Some facts about his new start up:

  • No research
  • No focus groups
  • No creative conflict
  • No eating at your desk
  • No PowerPoint presentations to clients
  • No walls
  • No freebies
  • No user generated content

Photo, link courtesy John Maeda

Entrepreneurs: Beware of Big Liabilities

The Zollverein School in Essen, Germany was a great hope for the business design field, starting the first MBA of its kind in Europe. But this newspaper story lays out a tale of caution for anyone starting a venture like this. In short, it seems the gorgeous new building they constructed to house the school has become a real estate liability. Even with taxpayer funding, the operating costs are a burden.

The dot com downturn of 2001 sank some firms like Scient but not others like Razorfish. The difference wasn’t client base or capabilities (or even the fact that I was working at Razorfish :), it was real estate liabilities. Scient invested in a lot of expensive offices whereas Razorfish put their spare cash in the bank for a rainy day.

Let’s hope the Berlin C-School — through partnership with Steinbeis University — avoids this issue.

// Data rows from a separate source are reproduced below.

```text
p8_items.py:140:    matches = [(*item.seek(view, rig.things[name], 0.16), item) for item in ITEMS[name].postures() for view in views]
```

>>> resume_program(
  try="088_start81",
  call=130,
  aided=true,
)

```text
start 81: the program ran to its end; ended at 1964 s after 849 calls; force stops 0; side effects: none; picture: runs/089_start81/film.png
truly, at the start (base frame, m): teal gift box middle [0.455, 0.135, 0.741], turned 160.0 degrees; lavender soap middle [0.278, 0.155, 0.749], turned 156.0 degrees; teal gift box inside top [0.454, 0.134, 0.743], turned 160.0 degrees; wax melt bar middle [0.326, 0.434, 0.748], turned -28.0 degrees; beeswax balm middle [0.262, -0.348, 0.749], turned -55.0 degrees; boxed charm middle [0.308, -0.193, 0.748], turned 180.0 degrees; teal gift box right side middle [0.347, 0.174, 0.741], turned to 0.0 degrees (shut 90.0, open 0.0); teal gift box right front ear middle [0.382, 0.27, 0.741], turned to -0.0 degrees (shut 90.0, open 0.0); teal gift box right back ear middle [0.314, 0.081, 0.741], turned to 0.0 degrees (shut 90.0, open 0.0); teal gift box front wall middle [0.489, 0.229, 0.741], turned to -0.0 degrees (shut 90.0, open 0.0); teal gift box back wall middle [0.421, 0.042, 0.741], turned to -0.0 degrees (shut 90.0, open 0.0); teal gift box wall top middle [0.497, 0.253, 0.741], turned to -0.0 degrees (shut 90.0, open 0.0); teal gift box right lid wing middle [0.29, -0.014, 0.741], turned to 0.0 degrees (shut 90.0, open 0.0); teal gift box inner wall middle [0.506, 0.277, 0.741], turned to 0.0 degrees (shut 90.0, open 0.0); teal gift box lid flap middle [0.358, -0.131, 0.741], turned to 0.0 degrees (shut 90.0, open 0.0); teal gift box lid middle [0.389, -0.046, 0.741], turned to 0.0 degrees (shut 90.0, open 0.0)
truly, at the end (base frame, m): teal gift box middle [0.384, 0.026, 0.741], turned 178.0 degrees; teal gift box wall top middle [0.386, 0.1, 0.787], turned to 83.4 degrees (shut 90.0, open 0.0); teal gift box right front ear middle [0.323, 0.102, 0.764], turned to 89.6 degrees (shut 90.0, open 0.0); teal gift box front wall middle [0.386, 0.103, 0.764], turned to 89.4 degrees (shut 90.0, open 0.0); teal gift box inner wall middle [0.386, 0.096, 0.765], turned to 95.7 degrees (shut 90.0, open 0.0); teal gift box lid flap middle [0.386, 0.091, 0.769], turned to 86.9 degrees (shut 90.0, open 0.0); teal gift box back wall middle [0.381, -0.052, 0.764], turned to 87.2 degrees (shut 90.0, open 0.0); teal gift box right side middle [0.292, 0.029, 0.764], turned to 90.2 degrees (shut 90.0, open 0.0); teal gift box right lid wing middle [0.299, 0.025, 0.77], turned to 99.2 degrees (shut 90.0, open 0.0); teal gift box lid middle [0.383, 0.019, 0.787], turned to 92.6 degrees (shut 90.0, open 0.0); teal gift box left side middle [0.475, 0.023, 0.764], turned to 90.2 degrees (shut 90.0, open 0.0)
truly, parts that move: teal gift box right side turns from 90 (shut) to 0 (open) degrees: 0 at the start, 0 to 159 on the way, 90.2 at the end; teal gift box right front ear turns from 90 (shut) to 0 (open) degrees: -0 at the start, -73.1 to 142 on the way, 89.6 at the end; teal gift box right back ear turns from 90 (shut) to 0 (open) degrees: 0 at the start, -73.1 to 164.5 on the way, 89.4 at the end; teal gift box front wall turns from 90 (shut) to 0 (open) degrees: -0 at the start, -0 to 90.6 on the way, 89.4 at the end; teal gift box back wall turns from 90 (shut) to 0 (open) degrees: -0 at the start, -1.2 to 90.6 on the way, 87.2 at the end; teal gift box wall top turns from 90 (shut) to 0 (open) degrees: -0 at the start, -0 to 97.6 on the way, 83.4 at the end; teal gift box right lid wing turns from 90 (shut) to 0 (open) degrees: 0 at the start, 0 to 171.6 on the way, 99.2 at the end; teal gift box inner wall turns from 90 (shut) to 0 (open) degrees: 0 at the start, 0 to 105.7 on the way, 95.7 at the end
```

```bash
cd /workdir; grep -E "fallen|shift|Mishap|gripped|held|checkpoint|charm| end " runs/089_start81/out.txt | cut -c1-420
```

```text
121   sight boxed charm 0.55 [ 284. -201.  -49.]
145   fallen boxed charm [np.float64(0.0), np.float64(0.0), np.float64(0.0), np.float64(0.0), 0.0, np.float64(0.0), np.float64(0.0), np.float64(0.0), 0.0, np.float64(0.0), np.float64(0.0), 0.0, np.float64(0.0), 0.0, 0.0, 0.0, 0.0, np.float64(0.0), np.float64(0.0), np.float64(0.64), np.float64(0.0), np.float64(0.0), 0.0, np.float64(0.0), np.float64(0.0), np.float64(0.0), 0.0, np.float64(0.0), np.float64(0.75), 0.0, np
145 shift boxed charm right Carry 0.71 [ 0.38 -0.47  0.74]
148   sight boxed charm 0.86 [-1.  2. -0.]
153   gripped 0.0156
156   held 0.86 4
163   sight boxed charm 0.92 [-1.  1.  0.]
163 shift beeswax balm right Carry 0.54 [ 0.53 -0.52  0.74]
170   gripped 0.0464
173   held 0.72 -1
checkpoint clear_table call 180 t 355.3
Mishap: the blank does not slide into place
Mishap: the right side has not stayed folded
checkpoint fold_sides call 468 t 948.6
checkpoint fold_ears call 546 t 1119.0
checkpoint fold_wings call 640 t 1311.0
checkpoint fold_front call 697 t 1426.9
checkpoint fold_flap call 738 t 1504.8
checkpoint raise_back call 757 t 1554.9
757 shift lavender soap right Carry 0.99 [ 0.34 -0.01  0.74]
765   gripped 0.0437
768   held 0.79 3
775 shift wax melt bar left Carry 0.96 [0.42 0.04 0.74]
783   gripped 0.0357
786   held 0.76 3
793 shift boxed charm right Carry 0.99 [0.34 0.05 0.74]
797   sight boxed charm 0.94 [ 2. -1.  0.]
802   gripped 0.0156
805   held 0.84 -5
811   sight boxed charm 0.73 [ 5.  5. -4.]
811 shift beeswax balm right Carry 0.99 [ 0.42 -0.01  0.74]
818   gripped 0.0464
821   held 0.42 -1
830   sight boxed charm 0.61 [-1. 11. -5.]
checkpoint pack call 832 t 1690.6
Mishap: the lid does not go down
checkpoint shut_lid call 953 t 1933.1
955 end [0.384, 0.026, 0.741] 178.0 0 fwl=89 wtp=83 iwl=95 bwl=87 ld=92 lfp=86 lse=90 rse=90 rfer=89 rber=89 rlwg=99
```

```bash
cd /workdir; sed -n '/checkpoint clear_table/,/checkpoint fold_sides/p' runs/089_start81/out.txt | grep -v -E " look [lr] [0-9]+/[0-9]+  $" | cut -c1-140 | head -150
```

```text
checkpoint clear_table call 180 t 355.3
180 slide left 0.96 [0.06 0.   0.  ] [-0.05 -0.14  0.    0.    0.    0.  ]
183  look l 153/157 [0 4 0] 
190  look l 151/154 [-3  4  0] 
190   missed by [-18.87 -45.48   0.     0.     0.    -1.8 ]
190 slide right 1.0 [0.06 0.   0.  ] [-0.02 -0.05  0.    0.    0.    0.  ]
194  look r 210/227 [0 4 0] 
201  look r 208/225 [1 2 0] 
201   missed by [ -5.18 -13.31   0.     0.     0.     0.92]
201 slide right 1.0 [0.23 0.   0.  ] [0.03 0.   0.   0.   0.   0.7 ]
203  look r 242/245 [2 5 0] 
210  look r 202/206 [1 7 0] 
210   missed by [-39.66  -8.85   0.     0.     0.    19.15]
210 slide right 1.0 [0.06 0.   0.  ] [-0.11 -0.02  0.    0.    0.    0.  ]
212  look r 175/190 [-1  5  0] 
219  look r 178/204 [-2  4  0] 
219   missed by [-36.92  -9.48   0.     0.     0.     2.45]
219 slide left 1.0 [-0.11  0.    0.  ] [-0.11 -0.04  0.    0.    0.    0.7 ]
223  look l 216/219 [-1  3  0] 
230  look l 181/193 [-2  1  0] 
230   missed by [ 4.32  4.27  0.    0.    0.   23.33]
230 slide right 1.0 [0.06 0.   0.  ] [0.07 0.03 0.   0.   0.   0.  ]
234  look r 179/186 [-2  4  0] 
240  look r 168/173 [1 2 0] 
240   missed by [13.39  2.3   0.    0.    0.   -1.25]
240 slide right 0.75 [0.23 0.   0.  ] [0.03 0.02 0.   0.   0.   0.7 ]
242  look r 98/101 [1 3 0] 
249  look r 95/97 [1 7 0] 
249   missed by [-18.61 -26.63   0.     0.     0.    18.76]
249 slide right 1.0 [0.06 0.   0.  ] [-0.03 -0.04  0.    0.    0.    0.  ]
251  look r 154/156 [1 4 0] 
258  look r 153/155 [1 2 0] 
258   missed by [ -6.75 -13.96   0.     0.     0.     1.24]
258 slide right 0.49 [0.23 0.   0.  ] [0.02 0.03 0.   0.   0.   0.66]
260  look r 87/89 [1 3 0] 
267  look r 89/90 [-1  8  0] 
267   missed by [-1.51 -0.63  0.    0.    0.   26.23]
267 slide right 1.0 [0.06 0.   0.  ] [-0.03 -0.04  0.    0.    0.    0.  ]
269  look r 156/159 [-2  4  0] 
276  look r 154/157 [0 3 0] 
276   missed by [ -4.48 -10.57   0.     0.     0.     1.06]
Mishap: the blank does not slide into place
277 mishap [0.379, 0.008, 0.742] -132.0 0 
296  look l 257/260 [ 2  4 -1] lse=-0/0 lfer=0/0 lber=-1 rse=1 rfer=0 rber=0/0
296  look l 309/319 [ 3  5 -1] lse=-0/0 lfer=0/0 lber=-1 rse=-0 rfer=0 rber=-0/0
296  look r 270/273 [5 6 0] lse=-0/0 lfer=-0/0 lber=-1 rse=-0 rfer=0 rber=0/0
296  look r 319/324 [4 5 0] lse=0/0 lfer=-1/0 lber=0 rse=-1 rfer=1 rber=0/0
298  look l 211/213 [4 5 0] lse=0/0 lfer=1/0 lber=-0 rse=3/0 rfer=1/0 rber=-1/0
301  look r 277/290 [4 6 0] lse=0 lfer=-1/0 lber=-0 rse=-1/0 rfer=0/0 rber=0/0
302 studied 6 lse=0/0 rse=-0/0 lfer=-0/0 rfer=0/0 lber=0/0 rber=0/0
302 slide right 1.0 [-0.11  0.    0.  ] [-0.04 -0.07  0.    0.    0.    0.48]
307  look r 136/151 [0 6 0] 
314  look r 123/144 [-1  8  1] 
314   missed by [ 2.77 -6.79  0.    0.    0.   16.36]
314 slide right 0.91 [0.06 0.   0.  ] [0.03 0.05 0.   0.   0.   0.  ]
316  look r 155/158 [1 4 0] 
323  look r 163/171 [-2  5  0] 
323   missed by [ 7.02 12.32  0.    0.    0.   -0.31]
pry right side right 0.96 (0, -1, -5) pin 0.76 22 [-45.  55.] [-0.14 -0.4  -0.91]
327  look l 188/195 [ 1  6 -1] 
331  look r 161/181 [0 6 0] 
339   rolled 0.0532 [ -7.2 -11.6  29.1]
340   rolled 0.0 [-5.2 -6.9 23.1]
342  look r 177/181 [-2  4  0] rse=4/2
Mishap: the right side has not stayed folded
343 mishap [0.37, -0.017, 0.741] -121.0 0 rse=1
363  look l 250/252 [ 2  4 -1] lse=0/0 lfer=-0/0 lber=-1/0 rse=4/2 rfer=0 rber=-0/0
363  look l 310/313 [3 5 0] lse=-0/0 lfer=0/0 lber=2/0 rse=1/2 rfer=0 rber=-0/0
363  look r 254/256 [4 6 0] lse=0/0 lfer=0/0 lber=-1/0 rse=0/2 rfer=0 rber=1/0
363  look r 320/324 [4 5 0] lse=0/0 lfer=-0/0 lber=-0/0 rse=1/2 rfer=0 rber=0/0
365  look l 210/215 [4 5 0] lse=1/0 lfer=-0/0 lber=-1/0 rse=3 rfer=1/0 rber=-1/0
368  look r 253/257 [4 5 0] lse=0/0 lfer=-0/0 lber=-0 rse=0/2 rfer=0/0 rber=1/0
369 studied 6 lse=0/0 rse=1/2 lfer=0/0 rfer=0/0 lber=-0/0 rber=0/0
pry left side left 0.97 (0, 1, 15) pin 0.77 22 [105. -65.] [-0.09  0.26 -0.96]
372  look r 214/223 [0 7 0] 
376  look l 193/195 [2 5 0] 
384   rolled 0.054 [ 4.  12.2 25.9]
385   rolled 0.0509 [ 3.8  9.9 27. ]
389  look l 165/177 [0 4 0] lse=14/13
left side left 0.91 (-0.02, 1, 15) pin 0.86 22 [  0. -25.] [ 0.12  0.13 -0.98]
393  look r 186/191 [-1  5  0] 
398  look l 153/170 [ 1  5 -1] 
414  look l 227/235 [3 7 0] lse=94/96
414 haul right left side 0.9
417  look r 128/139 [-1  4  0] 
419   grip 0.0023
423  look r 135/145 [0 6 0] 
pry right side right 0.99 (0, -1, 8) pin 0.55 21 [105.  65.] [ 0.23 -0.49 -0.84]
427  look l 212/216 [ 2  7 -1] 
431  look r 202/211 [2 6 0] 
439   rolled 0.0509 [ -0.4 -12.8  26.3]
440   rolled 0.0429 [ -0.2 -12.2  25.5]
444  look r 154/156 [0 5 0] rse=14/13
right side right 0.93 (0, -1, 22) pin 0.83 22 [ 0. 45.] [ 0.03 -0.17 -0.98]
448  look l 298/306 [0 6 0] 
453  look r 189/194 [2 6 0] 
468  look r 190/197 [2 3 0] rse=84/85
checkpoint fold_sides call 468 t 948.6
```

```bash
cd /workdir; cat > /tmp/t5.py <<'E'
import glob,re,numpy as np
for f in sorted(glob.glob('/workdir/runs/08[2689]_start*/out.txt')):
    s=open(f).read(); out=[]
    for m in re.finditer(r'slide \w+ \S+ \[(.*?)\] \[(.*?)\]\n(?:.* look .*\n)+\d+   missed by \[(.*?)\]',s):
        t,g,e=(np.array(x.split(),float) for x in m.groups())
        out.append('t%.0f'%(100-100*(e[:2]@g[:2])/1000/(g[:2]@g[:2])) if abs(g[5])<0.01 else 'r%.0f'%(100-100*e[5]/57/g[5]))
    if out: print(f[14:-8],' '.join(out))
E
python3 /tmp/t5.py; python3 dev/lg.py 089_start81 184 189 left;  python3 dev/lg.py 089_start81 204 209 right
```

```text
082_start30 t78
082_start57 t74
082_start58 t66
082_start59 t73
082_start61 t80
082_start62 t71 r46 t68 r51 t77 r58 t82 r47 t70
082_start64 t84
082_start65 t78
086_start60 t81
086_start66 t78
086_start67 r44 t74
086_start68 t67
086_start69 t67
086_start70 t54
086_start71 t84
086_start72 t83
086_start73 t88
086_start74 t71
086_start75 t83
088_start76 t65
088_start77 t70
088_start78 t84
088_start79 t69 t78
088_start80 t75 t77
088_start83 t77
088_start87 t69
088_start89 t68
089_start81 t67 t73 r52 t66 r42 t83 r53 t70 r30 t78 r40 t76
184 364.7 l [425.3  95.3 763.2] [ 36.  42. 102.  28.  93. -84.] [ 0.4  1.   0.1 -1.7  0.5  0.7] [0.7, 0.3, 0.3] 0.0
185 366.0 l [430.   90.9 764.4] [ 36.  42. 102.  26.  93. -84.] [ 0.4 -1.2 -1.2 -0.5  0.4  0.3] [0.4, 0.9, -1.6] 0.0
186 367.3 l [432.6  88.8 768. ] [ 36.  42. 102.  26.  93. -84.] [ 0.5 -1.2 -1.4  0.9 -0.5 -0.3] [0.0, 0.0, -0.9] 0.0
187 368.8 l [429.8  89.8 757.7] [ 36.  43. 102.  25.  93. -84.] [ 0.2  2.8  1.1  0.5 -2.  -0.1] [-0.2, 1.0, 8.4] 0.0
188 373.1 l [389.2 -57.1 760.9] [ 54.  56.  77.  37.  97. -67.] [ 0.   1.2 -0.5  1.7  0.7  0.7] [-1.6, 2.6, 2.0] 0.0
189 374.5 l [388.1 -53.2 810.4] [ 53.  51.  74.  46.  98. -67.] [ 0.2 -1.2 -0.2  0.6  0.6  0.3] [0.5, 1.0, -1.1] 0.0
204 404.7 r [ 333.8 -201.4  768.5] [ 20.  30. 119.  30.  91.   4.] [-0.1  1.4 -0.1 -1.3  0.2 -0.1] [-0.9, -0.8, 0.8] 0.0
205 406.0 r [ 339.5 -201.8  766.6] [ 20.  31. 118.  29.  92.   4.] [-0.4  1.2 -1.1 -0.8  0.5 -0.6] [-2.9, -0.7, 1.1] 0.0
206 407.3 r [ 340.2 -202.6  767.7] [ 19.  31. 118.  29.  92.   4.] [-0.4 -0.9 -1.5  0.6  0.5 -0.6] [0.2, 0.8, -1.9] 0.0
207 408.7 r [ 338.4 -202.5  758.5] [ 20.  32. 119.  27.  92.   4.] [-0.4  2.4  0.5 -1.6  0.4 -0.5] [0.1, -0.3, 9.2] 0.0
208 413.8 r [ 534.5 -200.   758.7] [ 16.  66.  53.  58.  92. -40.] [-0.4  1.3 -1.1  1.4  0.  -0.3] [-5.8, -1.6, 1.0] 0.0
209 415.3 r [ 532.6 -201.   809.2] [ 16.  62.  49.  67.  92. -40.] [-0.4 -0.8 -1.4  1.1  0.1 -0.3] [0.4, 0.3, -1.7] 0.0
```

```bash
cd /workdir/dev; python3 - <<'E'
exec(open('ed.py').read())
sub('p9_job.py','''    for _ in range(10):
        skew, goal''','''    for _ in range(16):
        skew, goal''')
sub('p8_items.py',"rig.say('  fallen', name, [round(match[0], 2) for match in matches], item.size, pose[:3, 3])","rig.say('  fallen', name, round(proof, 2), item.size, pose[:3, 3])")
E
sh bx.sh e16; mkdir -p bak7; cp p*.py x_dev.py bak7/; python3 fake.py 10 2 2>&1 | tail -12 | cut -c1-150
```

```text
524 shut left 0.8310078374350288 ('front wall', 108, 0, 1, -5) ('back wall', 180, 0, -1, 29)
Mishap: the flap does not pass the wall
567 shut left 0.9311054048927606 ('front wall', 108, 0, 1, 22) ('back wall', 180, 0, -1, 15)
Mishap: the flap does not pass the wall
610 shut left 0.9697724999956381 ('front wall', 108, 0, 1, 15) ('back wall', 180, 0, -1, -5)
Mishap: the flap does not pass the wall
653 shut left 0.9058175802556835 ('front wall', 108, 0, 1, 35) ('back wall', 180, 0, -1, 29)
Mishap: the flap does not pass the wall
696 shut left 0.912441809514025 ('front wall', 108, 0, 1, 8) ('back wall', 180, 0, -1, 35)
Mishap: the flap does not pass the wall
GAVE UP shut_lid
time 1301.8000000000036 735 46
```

Don’t own nothin’ if you can help it. If you can, rent your shoes.” — Tom Peters Forrest Gump

The Failure of Failure

Much has been written about the importance of failure in design. To improve things we need to try new approaches which sometimes work and sometimes don’t. Straight forward enough, at least to designers.

But business managers won’t go near that. “Yes, I need to fail!” Bull-shit, you ain’t gonna hear that in many management offices. So I’ve been thinking about how to re-frame the word “failure”.

“Iteration” is pretty good, but implies each pass is good and just keeps getting better. Michael Linton, CMO of Best Buy, has trials he calls “ready-fire-aim” activities. And I just thought of a new one:

A try.

This is riffing off two different words. One is “the ask” which is more commonly being used as a noun, meaning “the request” (annoyed the hell out of me for a while, but I’m adjusting). But mostly try is a riff on the rugby use of the word which refers to the major way of scoring points in that game, equivalent to a touchdown in American football.

How might I use it? The sketch looks great, let’s make one in foam core and go for a try with some customers…

It could be a wonderful evocation of cognitive dissonance, as it would simultaneously mean to make an effort as well as score!

Hamel and the Technology-Driven Future of Management

Here’s some terms from a recent interview with Gary Hamel, management guru…

digital device
Internet
the Web
Googlers and bloggers and mashers and podcasters
community
open source projects
PCs, routers, and hubs
social network
MySpace

I’m fascinated by his view that technology — particularly Internet tools — will change management. This isn’t just the hyper-hype of the Cluetrain Manifesto, this is a top-tier business professor who regularly publishes in HBR. When I wondered aloud a couple years ago, Who are the new rebels? (Managers?), I saw this as daydreaming, but perhaps the entrepreneurs of the Internet will also influence future management techniques.

Alex’s Draft Business Model Innovation Manual

This draft from Alex Osterwalder is very very interesting…

Yesterday I finished a draft for a simple business model innovation manual… The manual will help business people describe their business model step by step, assess its strengths and weaknesses in order to then improve it.

I’ve tried teaching business model creation before, and it’s not easy. In opening Alex’s manual, I immediately looked for his first step; in a model where so many elements are inter-related, where does one start? He starts with customers, which I think says a lot about this perspective of the business world, and how we do business in the 21st Century.